An anonymous reader quotes a report from Bloomberg: The judge presiding over Waymo's trade-secrets theft lawsuit against Uber Technologies Inc. asked federal prosecutors to investigate the claims in the case. U.S. District Judge William Alsup said in Thursday's order he takes no position on whether prosecution is warranted. The specter of a possible prosecution has hung over the case for weeks, ever since the engineer at the center of the dispute, Anthony Levandowski, said he could potentially be the subject of a criminal investigation. Levandowski cited the explosive allegations that he downloaded thousands of proprietary files at the Alphabet Inc. unit before he left. He later joined the ride-hailing giant.

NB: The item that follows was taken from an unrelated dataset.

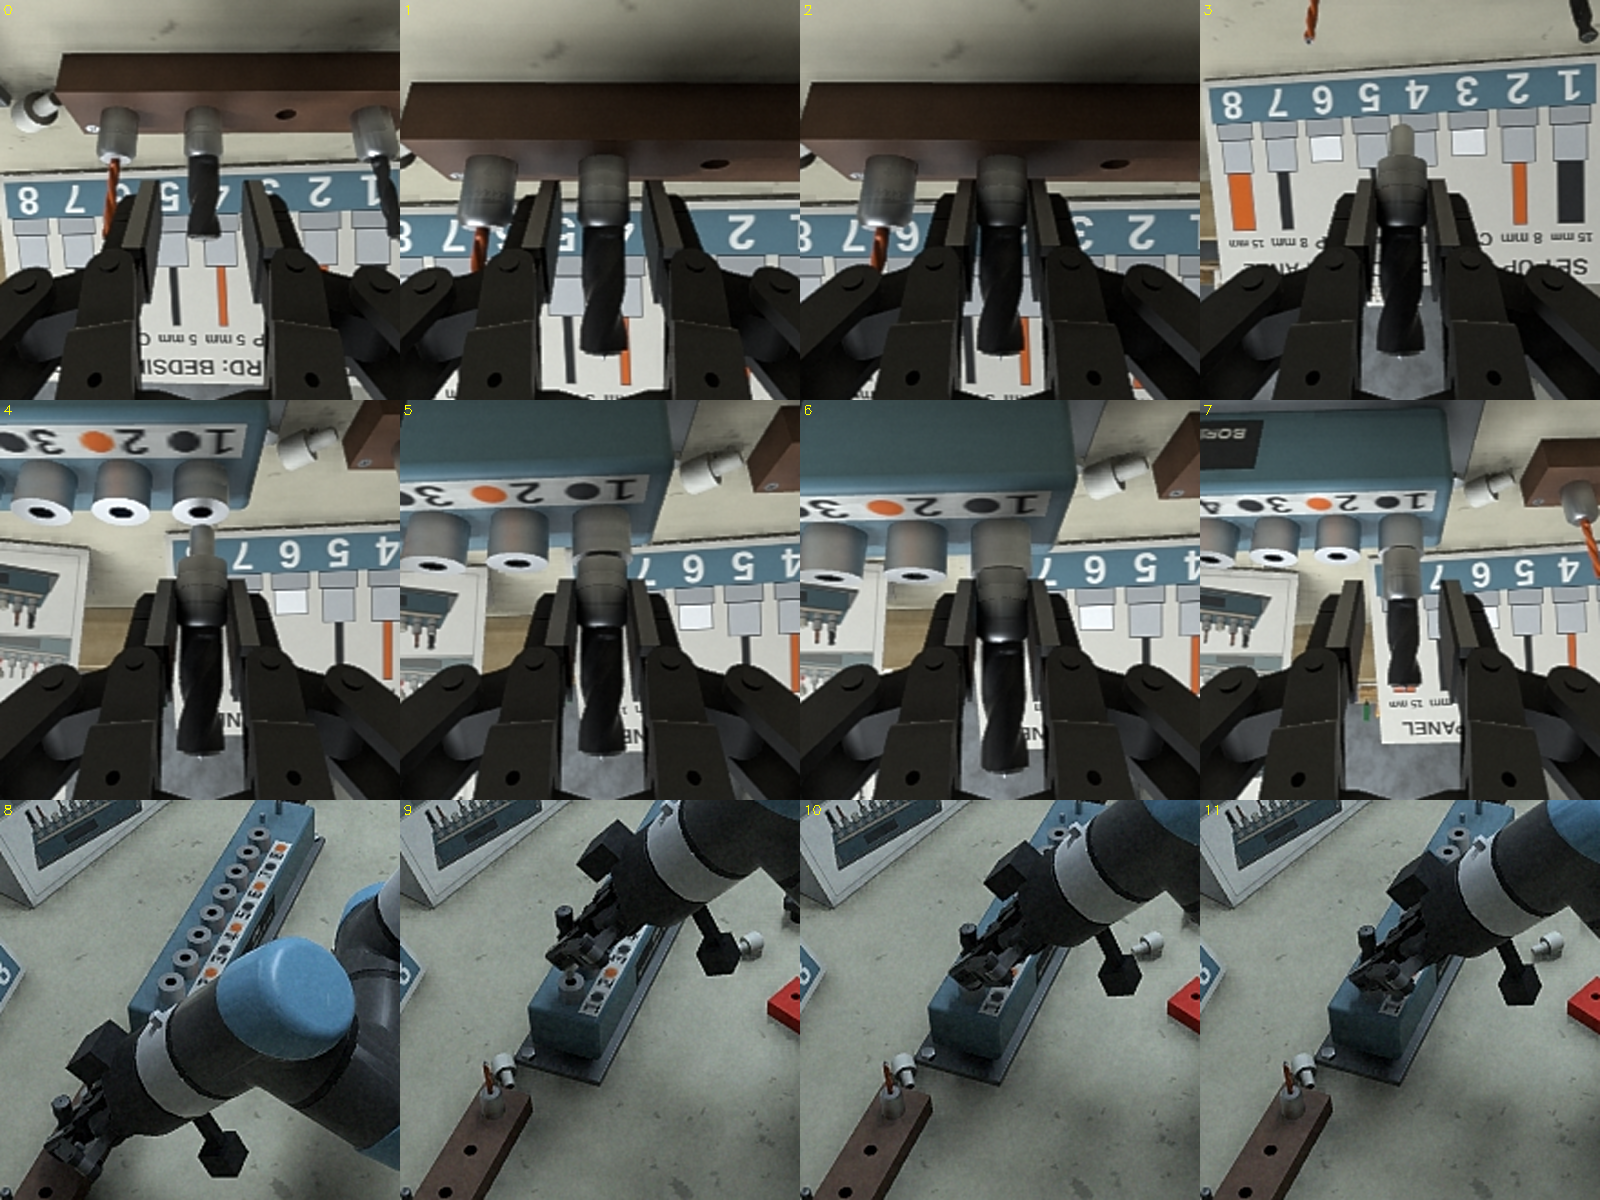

Alsup said at a May 3 hearing that Waymo hadn't presented "smoking gun" proof of wrongdoing by Uber even though the evidence strongly suggested that Levandowski downloaded files that Waymo accused him of stealing. The judge's brief order referring case to the U.S. attorney's office made reference to a ruling he issued a few minutes earlier -- sealed from public view -- with a detailed description of evidence.

1 of 52 comments (clear)

  1. Re:sealed from public view by Anubis+IV · · Score: 5, Insightful

    Unless it's public, "sensitive" information or not, it's a kangaroo court. We allow too much secrecy in the system.

    Perhaps we do, but this isn't one of those cases. Private entities are entitled to their privacy. The notion that they should be forced to give up their privacy in order to protect it from being violated is utterly and completely asinine.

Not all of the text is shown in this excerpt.